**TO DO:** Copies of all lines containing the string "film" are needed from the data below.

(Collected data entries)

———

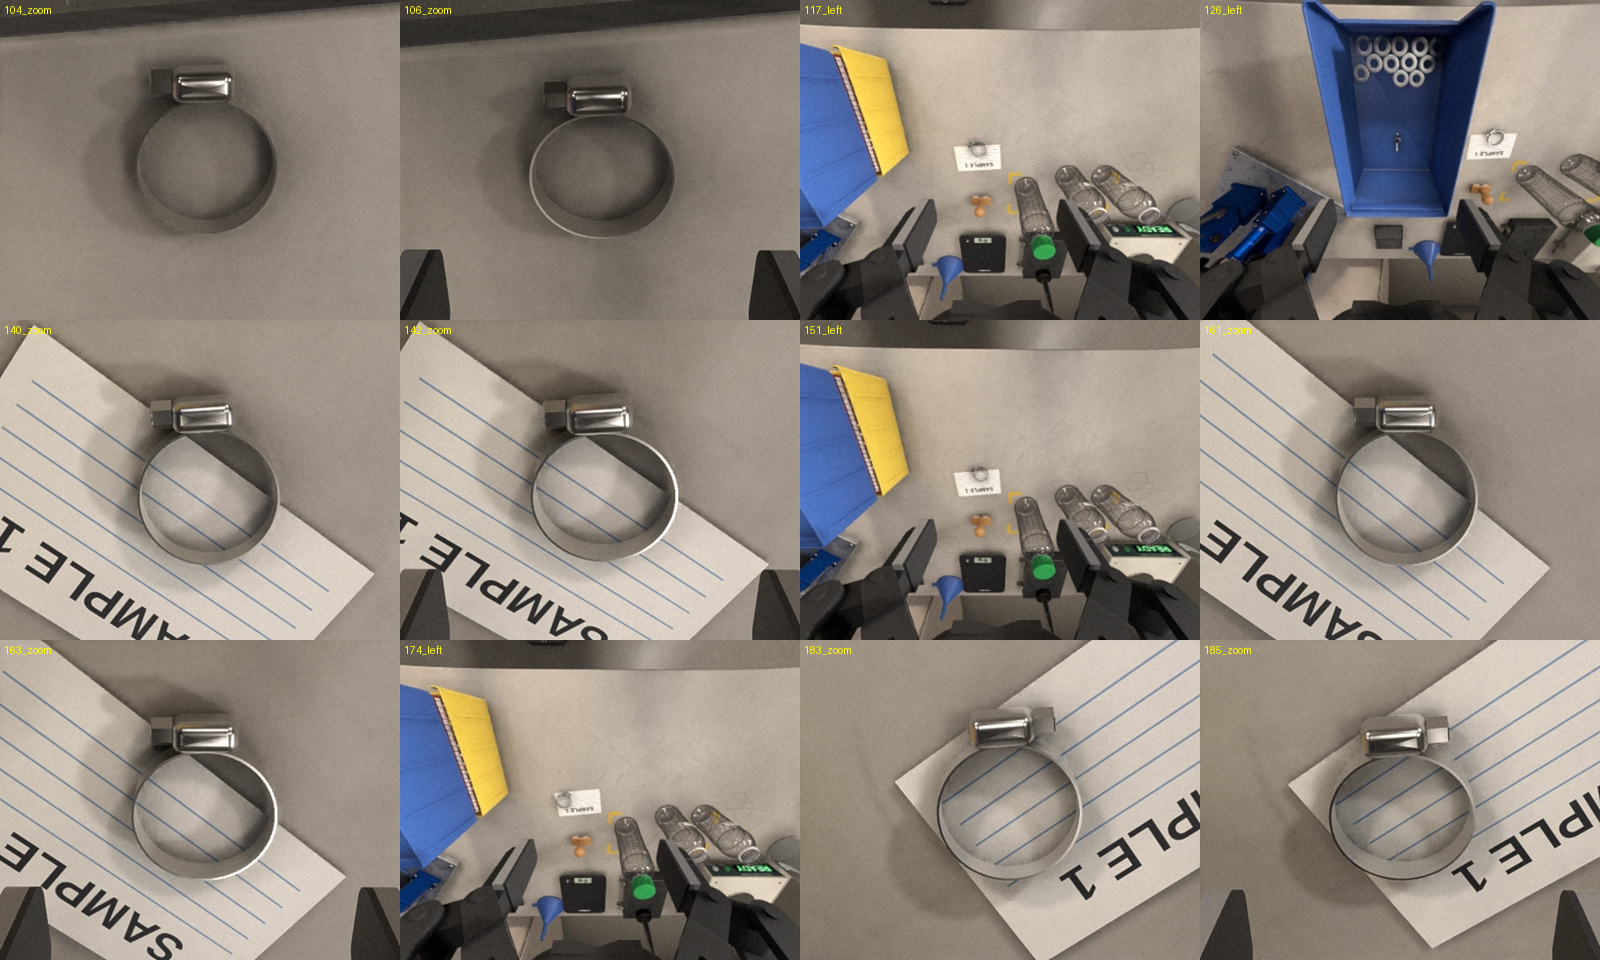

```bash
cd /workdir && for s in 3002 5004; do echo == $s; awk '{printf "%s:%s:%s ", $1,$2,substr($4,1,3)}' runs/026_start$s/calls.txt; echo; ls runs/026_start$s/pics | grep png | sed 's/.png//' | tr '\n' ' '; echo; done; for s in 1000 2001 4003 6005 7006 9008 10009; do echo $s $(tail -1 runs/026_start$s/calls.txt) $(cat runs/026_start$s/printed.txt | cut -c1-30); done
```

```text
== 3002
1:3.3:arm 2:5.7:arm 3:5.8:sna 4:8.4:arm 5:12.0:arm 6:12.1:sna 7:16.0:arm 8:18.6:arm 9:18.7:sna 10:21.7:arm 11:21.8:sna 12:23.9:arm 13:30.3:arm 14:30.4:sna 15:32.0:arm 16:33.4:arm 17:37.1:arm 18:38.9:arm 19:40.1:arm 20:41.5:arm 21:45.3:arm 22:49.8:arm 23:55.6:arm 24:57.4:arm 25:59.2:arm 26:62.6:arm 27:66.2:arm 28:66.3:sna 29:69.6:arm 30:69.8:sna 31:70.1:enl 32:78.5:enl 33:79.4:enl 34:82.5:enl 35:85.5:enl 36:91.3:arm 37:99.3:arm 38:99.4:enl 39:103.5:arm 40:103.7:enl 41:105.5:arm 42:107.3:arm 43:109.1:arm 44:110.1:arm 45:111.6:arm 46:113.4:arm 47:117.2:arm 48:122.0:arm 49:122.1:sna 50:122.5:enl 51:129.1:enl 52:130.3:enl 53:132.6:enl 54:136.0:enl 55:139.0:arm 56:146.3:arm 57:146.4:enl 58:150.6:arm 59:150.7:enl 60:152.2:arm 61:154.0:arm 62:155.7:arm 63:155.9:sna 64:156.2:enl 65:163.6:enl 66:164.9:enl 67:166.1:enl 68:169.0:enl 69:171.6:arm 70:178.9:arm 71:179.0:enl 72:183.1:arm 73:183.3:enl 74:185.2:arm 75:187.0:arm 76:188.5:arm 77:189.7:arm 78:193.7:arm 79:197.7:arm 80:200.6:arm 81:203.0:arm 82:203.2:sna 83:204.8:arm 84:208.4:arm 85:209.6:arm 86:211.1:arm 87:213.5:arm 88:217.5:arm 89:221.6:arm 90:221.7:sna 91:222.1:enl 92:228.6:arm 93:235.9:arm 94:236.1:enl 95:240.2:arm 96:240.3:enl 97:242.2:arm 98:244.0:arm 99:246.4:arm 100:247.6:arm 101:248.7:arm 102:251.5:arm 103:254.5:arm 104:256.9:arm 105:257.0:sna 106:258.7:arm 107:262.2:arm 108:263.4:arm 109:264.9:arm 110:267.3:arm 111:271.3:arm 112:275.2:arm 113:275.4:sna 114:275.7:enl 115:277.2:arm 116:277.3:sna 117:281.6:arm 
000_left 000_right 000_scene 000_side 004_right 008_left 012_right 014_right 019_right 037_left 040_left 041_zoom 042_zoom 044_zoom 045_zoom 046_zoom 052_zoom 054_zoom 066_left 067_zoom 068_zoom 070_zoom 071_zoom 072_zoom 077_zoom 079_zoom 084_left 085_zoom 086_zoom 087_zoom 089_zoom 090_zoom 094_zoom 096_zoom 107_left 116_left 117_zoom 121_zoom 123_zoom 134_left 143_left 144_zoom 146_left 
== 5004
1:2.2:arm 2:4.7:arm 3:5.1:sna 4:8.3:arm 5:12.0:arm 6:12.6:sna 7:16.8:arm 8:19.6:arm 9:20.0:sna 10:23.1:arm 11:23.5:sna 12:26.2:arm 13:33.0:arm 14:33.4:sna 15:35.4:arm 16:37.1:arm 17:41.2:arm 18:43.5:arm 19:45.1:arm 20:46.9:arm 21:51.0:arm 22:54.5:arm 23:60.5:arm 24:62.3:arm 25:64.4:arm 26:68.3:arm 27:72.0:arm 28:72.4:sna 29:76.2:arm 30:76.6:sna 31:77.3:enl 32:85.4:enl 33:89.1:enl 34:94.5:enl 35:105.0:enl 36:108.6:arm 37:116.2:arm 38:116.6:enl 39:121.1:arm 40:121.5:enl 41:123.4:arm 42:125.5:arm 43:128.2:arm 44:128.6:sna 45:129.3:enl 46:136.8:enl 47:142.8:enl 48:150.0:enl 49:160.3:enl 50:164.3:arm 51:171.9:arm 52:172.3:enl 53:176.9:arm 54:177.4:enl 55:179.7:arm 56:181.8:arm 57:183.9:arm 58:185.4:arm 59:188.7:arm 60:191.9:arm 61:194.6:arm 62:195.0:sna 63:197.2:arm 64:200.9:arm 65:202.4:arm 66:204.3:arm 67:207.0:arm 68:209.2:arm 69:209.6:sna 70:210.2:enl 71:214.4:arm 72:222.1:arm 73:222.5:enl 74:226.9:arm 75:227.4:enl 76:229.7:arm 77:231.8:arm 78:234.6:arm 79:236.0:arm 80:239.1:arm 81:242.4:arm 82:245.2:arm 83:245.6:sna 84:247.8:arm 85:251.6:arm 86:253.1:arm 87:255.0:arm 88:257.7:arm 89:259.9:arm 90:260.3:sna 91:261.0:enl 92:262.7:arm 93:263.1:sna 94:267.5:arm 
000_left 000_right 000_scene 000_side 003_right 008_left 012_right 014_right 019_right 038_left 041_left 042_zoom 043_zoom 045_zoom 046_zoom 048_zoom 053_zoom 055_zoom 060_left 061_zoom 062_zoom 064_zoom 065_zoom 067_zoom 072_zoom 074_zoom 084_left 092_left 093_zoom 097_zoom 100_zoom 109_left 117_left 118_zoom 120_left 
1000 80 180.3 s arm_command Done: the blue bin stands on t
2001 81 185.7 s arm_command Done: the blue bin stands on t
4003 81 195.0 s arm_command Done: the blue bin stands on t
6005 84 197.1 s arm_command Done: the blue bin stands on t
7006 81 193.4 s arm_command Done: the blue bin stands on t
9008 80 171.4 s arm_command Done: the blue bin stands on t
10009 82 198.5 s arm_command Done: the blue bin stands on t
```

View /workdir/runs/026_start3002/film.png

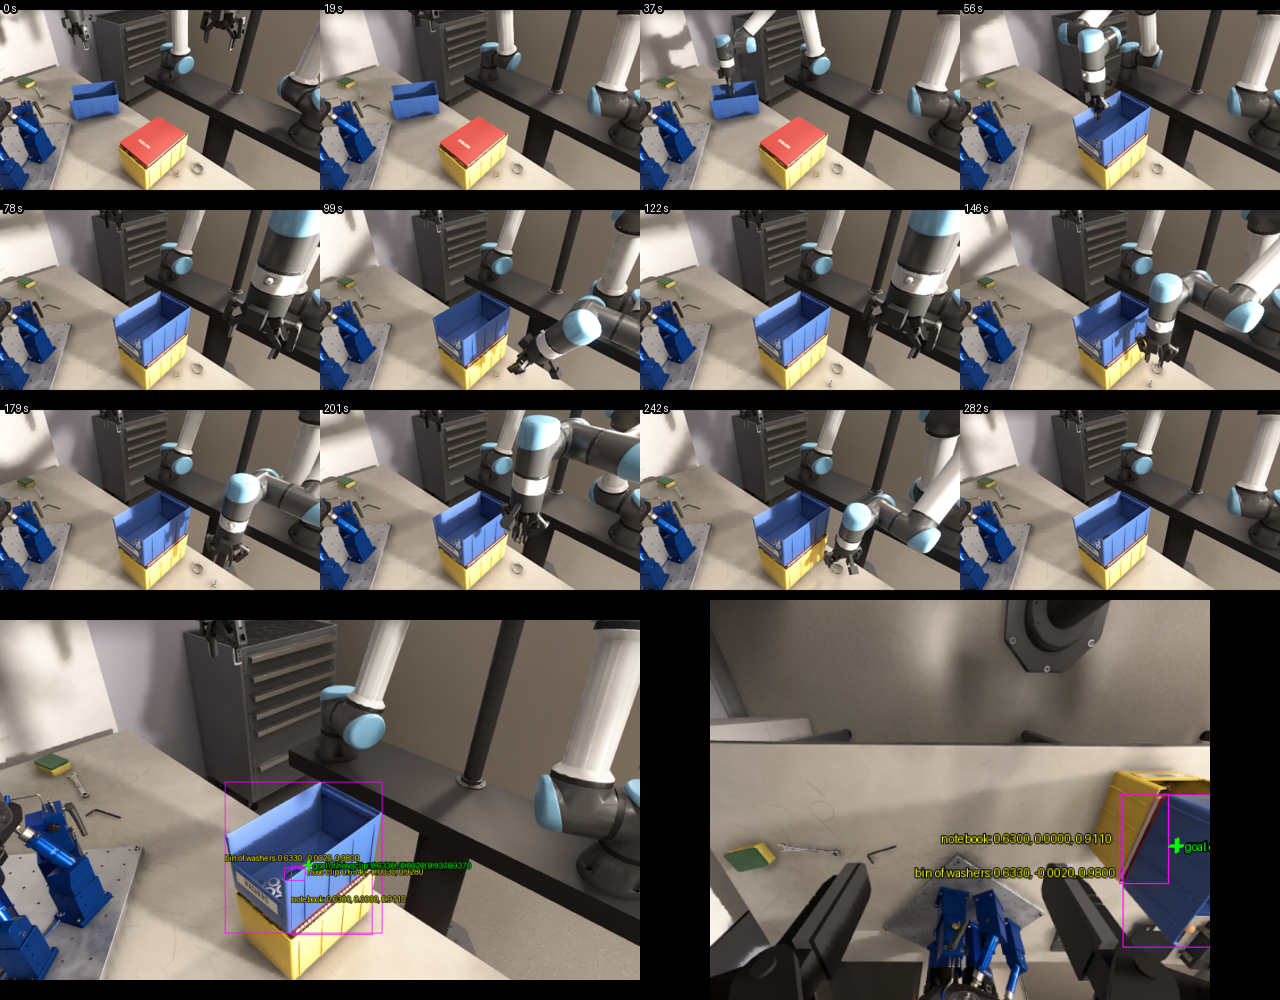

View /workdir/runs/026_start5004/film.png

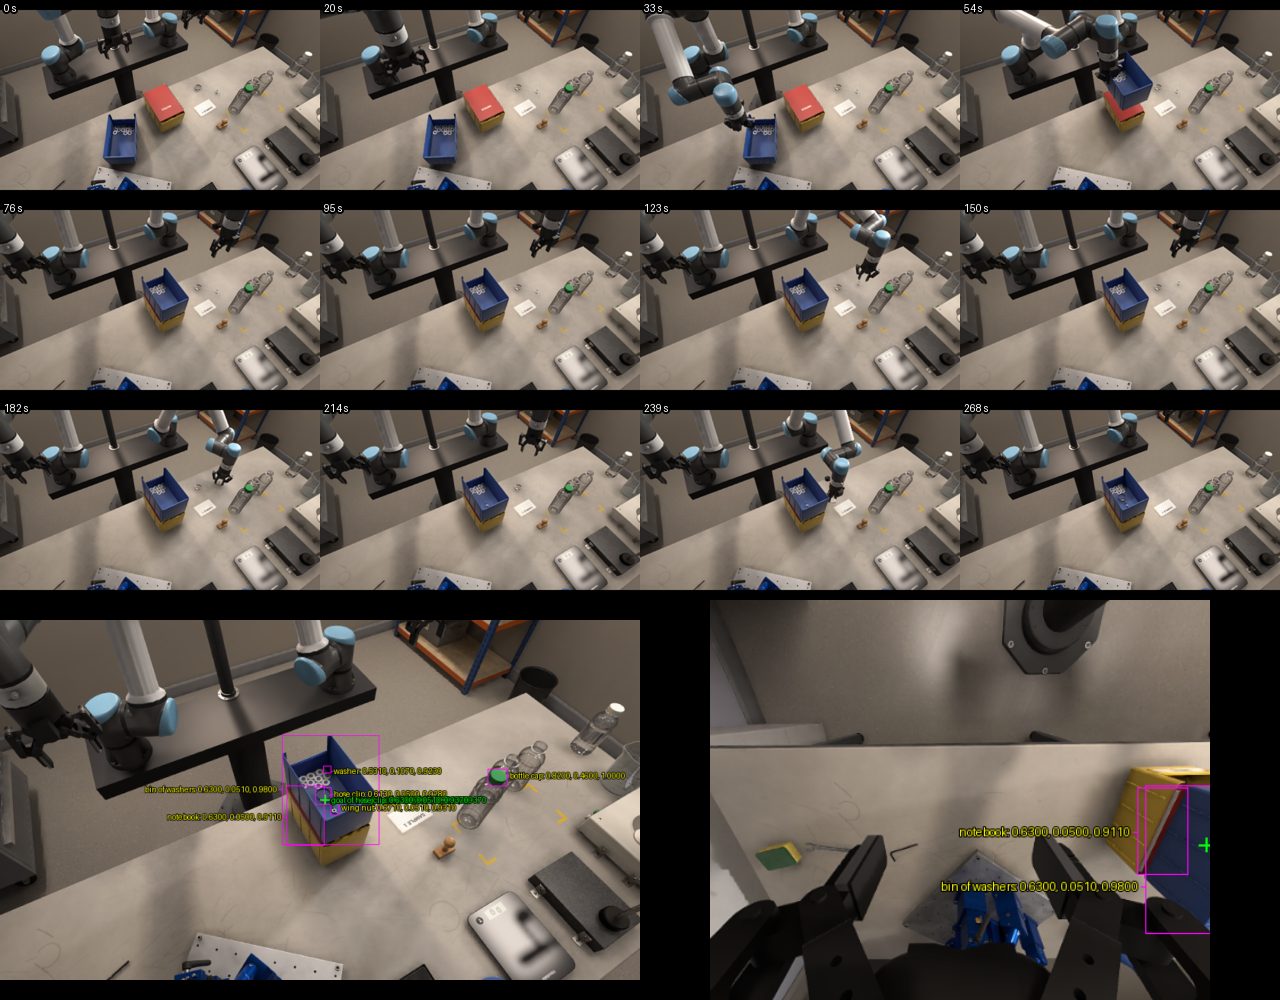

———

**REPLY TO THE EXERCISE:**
View /workdir/runs/026_start3002/film.png
View /workdir/runs/026_start5004/film.png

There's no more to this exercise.